The graveyard changed, then. Conall glanced up, recognizing the slightest shift in the atmosphere: the feeling of another's eyes on him.

She
had
come. Standing between the two mausoleums, half-hidden in their silhouette. She waited.

"Am I right?" he asked. His voice had become hoarse. "Do you think...I would hurt Shyla?"

She remained still, and it agonized him. When she finally moved, she slid behind one of the tombs and disappeared. Then, as he began to lunge to follow her, she re-appeared, gliding out from behind one of the tall oaks. From there, she peered at him.
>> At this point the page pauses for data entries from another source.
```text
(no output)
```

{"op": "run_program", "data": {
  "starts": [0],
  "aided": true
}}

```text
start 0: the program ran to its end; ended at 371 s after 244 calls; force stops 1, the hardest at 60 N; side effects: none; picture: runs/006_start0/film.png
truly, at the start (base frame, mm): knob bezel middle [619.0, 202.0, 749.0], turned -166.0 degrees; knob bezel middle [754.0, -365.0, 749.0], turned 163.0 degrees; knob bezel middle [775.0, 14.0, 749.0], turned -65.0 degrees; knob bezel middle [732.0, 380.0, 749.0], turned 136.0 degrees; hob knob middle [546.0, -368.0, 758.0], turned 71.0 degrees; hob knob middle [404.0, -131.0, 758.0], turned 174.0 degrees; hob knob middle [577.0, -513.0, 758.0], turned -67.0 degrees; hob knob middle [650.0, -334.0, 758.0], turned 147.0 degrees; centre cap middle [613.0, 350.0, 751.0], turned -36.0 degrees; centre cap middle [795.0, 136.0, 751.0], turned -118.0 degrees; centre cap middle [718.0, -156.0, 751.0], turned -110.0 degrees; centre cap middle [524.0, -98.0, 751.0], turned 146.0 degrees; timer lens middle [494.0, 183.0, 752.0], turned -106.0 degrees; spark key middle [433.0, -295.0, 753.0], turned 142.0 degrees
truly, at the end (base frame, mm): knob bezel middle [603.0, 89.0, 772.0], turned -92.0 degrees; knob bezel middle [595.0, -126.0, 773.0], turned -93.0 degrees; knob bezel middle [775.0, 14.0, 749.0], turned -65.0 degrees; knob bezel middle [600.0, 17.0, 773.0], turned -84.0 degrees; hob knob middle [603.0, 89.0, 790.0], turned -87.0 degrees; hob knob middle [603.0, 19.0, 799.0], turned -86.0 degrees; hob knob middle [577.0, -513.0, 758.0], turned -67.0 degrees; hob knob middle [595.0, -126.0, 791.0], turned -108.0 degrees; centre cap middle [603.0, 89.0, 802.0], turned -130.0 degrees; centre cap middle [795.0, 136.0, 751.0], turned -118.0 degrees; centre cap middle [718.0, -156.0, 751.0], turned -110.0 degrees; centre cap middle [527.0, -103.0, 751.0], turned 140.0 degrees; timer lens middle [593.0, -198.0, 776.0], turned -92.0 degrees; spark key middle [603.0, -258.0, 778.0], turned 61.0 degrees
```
Then, she descended the path down to the oldest graves.

He understood where she meant to lead him. So he followed, anxious.

Her ribbons drifted behind her in the moonlight. Yes, she must have been a dancer, in life: a ballerina. Earlier she had come to them with those jerky, uncoordinated, almost
painful
movements, but she'd recovered. She appeared to float—maybe she
did
float—and she carried herself with conscientious elegance.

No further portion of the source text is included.